US markets jolted lower last night in a brief panic sell‑off as trade war fears crept back into focus. The S&P 500 suffered its worst session since October, marking its fourth decline in the past five days. Cooler heads are emerging this morning, and dip buyers are back, with futures pointing to a positive open later today. Investors seem far less unsettled by President Trump’s well‑worn ‘Art of the Deal’ tactics than they were at the start of his term, and earnings season is ramping at a helpful moment to divert attention away from the political noise. S&P 500 earnings are currently tracking 8% higher this quarter, but that tends to improve as higher growth names report – double-digit growth is probably a better steer, and if delivered, could provide a much‑needed lift for markets.

Oil prices softened, with Brent crude slipping back towards $64 a barrel as the market gave up some of the previous session’s gains. Geopolitical noise is back in focus, from renewed tariff threats against Europe to tougher enforcement of Venezuelan sanctions, while expectations of rising US crude and gasoline inventories added further pressure. Temporary supply outages in Kazakhstan offered some offset, but with those disruptions likely short‑lived, the balance of risks for oil remains tilted to the downside for now.

Netflix shares are down about 5% in after‑hours trading, which might look harsh at first glance, given the quarter itself was solid. Revenues, margins and profits all beat expectations, but markets don’t dwell on the rear‑view mirror for long. The issue was guidance, and specifically margins, which are set to come under pressure in 2026 as costs ramp. Content spend is doing the damage, a timely reminder that even streaming’s gold standard can’t afford to take its foot off the creative gas.

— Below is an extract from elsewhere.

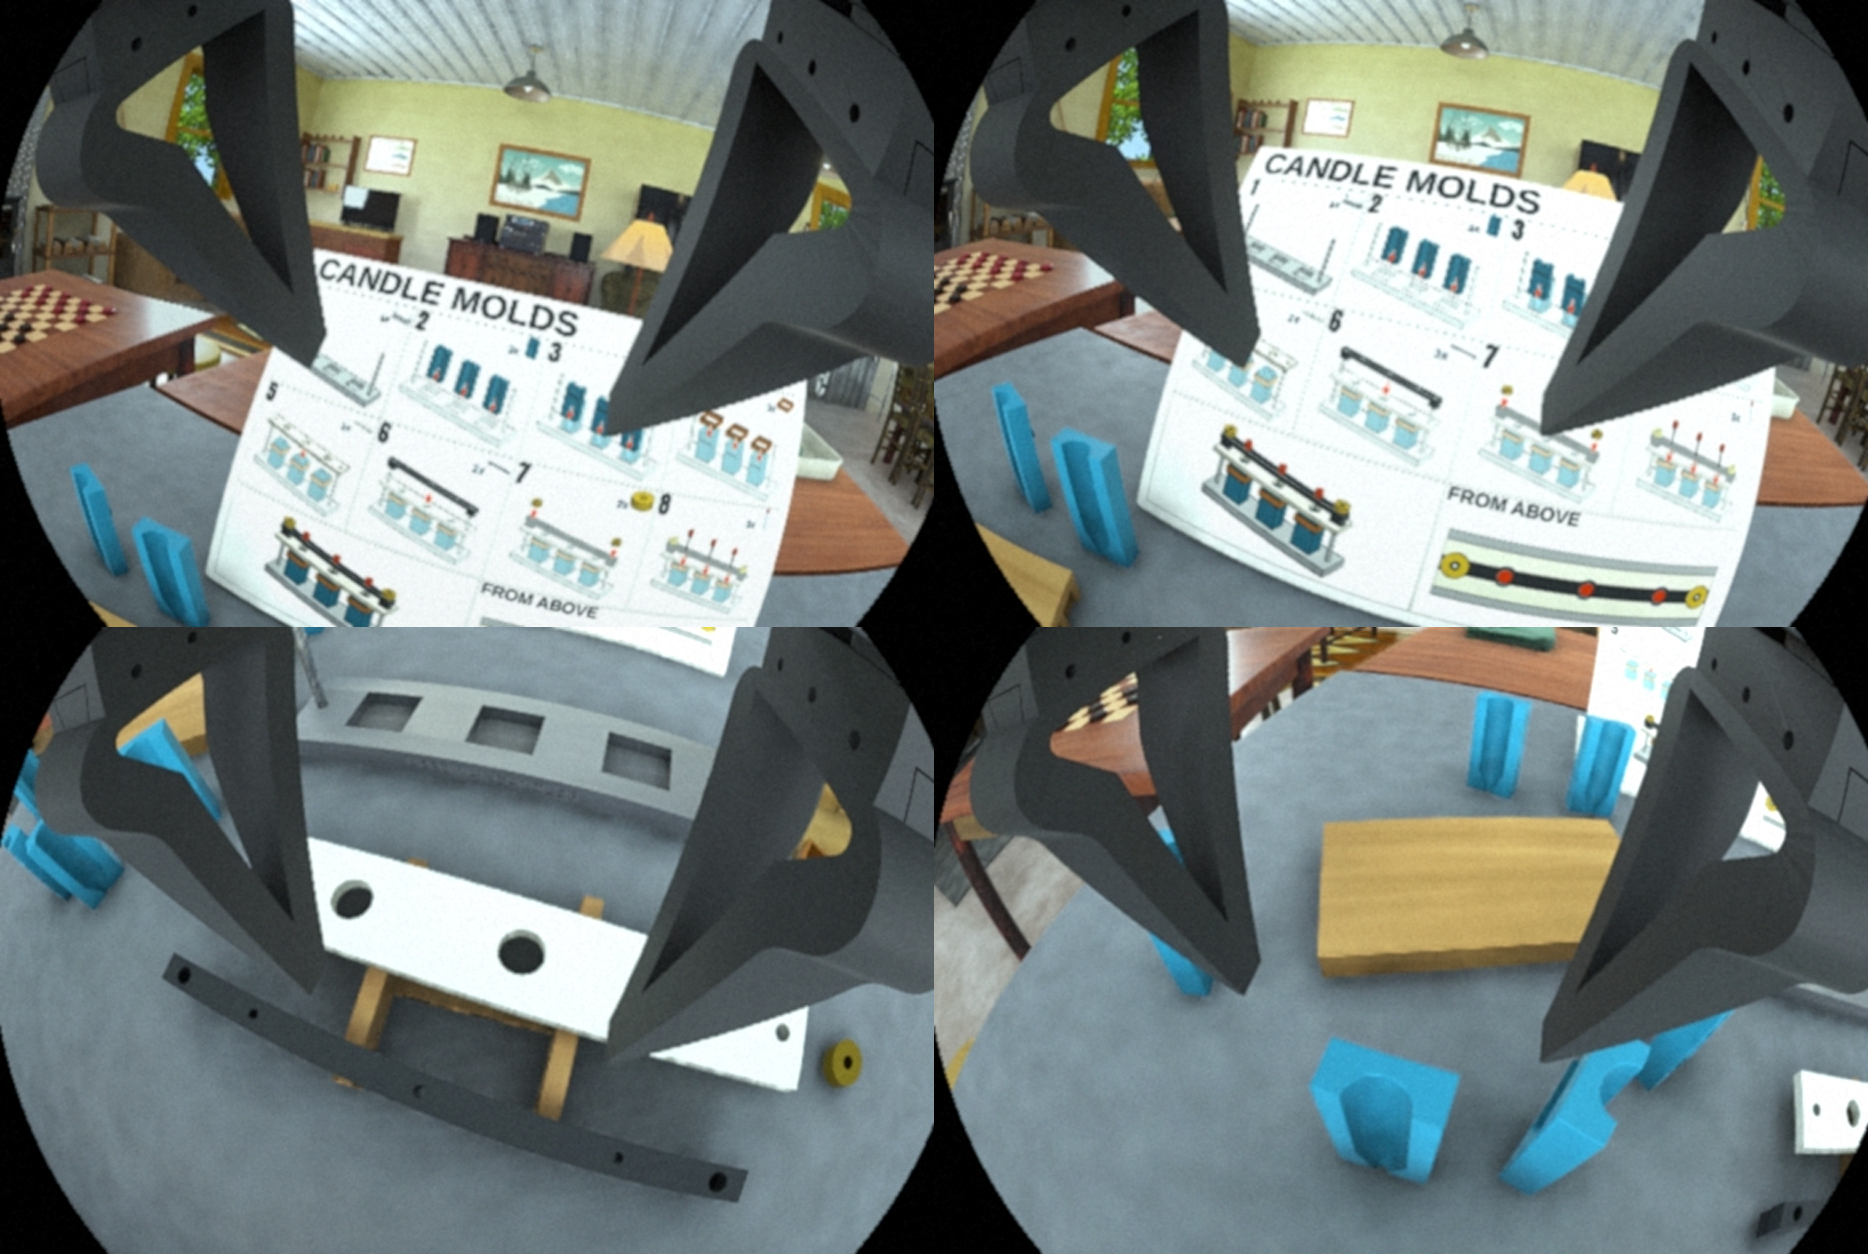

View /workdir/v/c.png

Looking further out, price increases lined up for 2026 look like the right call as subscriber growth cools. The 325 million subscriber milestone is an eye‑catcher, but it was broadly expected and didn’t move the dial. While 2025 told a story of strong execution, 2026 is shaping up as a year of higher costs and tougher optics. Add in the lingering uncertainty around the Warner Bros. deal, not to mention the mammoth price tag, and shares may struggle to regain momentum in the near term.”